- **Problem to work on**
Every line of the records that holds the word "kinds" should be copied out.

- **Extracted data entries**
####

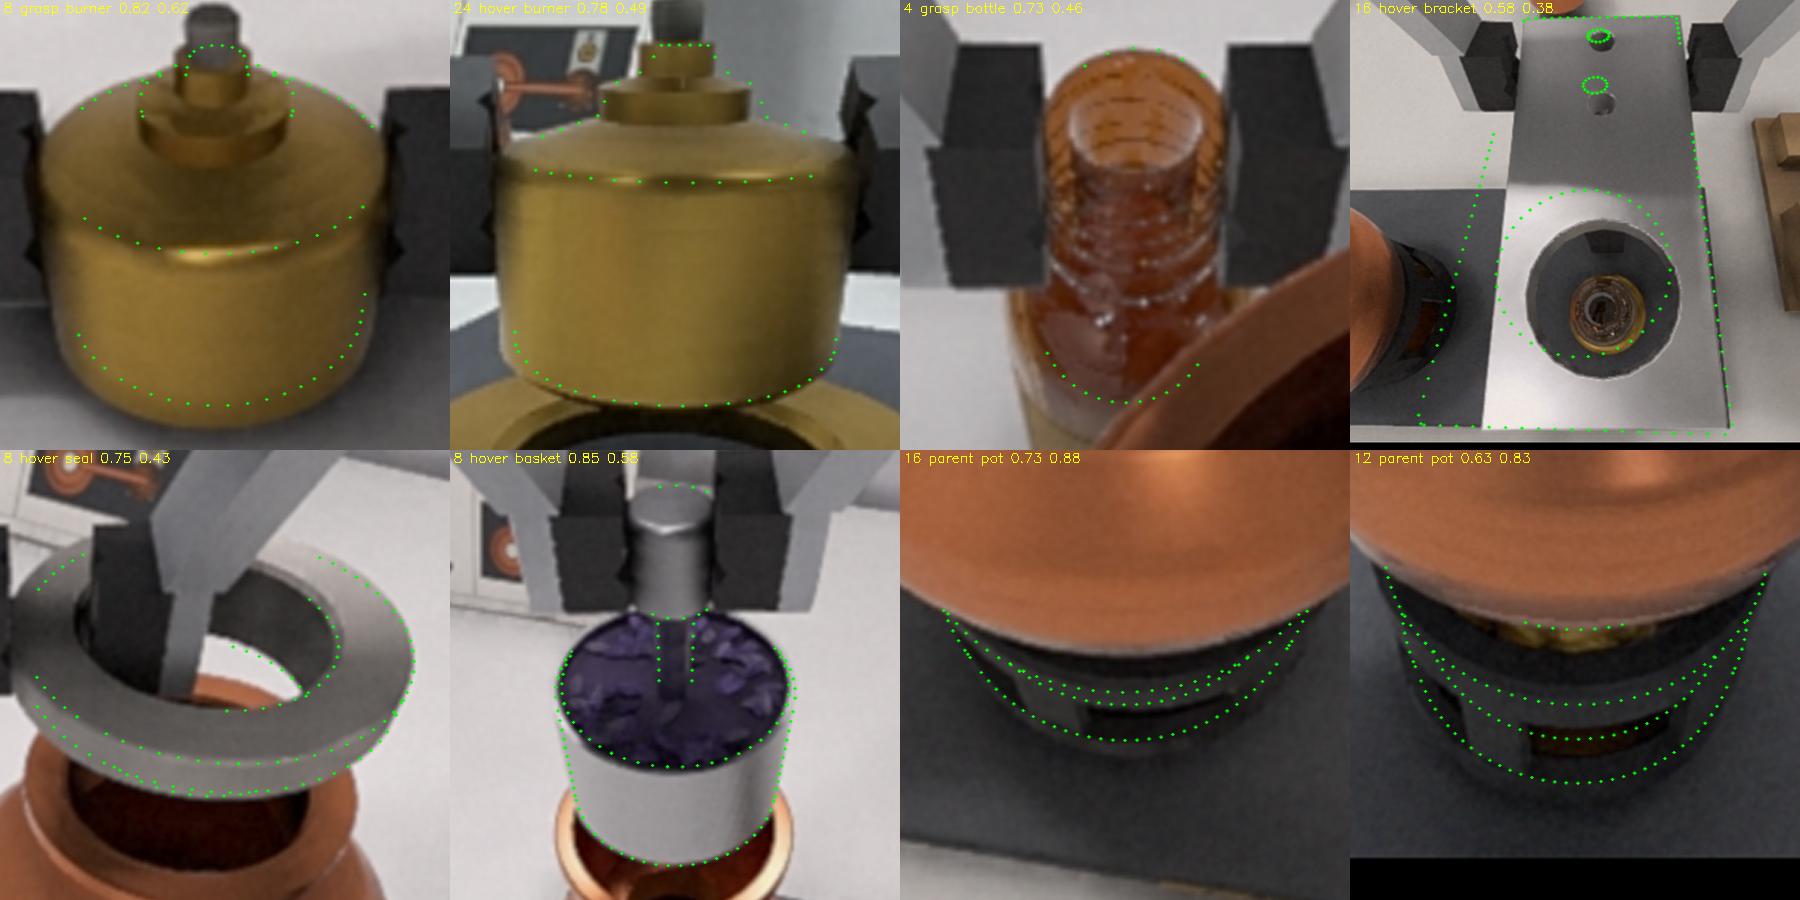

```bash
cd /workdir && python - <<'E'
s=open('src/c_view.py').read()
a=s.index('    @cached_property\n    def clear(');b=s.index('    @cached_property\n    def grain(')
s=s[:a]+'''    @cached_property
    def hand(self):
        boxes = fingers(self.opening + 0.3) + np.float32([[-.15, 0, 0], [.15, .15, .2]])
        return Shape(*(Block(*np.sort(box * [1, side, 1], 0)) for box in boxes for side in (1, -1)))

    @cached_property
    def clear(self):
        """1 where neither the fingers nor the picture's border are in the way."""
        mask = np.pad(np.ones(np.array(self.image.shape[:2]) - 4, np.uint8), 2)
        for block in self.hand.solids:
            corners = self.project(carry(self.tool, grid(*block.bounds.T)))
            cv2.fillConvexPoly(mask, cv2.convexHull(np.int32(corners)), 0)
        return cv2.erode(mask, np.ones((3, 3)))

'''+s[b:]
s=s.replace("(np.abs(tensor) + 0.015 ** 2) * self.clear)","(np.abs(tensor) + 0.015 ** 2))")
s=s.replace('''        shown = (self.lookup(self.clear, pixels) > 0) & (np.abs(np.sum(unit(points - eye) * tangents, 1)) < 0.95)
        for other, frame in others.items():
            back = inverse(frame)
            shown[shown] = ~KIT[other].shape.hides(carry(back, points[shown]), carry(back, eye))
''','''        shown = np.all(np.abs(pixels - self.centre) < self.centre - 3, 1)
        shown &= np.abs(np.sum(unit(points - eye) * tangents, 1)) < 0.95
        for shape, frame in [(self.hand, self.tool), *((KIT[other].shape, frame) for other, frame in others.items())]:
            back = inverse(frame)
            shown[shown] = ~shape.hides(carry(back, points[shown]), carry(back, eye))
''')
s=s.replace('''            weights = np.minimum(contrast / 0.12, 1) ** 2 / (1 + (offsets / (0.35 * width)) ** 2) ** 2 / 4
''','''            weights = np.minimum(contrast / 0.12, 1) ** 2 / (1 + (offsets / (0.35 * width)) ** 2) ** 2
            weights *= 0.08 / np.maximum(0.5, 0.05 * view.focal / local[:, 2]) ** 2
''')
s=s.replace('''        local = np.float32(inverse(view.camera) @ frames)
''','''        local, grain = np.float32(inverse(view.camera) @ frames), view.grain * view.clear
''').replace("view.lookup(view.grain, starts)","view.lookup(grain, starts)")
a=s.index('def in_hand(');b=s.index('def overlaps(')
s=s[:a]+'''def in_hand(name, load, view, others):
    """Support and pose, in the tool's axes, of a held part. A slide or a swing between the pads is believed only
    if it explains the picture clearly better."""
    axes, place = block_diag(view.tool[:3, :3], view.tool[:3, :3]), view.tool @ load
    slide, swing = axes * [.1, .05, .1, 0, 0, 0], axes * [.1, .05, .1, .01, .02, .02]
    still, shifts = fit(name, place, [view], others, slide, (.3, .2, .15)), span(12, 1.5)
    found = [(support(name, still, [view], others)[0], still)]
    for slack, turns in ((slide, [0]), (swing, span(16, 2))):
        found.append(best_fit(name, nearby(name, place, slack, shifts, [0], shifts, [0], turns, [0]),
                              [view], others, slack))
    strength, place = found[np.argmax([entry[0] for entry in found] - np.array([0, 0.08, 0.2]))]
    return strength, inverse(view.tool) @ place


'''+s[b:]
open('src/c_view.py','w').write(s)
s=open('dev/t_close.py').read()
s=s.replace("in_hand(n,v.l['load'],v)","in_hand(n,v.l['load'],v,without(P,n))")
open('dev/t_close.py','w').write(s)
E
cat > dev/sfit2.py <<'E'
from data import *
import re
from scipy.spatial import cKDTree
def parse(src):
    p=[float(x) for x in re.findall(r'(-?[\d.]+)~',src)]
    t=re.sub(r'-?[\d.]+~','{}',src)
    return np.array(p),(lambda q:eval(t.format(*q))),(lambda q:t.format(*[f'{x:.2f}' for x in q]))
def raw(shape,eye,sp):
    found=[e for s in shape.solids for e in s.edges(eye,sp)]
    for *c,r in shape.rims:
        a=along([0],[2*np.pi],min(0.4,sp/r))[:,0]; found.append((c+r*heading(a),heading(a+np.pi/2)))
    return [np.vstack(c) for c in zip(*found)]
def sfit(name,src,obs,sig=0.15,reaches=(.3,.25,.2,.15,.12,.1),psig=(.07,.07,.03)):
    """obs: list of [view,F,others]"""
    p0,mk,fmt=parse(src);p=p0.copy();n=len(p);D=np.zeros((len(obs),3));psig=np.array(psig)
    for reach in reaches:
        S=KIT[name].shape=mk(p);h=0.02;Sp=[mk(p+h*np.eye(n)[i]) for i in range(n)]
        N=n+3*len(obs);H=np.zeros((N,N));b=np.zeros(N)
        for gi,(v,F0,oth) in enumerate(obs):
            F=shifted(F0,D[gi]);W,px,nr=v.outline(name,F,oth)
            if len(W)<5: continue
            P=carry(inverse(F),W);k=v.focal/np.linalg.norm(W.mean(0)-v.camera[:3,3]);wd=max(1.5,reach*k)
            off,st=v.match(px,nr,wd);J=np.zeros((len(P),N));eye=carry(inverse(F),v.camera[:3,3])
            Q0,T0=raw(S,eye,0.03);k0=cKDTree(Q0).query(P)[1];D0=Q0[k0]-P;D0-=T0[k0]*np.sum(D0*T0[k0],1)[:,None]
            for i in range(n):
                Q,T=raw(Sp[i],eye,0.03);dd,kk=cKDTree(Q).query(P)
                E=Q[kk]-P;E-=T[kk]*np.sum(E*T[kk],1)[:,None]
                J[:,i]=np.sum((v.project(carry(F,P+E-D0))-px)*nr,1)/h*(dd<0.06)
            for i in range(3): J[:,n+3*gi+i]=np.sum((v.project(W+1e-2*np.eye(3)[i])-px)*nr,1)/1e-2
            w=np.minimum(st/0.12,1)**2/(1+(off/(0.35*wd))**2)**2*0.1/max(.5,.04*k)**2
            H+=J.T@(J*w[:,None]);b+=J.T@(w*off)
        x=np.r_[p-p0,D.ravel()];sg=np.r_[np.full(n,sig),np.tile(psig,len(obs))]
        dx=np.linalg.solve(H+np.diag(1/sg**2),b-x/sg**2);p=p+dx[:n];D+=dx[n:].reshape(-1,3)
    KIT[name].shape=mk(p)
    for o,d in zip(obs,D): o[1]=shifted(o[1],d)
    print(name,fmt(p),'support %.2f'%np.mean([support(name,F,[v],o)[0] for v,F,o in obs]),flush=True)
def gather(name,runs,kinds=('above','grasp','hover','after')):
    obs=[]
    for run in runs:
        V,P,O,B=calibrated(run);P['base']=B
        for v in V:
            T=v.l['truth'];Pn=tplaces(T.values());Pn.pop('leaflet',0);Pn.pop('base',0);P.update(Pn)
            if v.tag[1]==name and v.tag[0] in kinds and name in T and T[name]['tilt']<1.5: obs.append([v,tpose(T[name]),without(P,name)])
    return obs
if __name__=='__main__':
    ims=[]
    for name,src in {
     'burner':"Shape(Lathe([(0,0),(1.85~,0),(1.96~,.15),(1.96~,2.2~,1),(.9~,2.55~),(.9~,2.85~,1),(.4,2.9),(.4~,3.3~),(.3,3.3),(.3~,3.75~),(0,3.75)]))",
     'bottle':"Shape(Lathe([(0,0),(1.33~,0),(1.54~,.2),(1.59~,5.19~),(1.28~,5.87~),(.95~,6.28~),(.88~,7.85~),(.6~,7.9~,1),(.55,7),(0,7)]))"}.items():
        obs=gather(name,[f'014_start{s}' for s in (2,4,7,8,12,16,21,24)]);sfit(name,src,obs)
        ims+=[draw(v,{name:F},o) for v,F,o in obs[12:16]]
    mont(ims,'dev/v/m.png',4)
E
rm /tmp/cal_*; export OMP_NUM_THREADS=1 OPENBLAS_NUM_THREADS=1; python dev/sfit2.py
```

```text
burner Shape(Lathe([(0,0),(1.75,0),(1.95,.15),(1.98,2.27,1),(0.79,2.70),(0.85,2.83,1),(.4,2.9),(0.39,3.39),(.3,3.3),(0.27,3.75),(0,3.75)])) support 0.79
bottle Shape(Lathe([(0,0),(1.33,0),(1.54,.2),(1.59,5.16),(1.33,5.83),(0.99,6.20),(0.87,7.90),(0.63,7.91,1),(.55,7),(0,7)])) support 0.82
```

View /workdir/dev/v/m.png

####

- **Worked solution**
def gather(name,runs,kinds=('above','grasp','hover','after')):
            if v.tag[1]==name and v.tag[0] in kinds and name in T and T[name]['tilt']<1.5: obs.append([v,tpose(T[name]),without(P,name)])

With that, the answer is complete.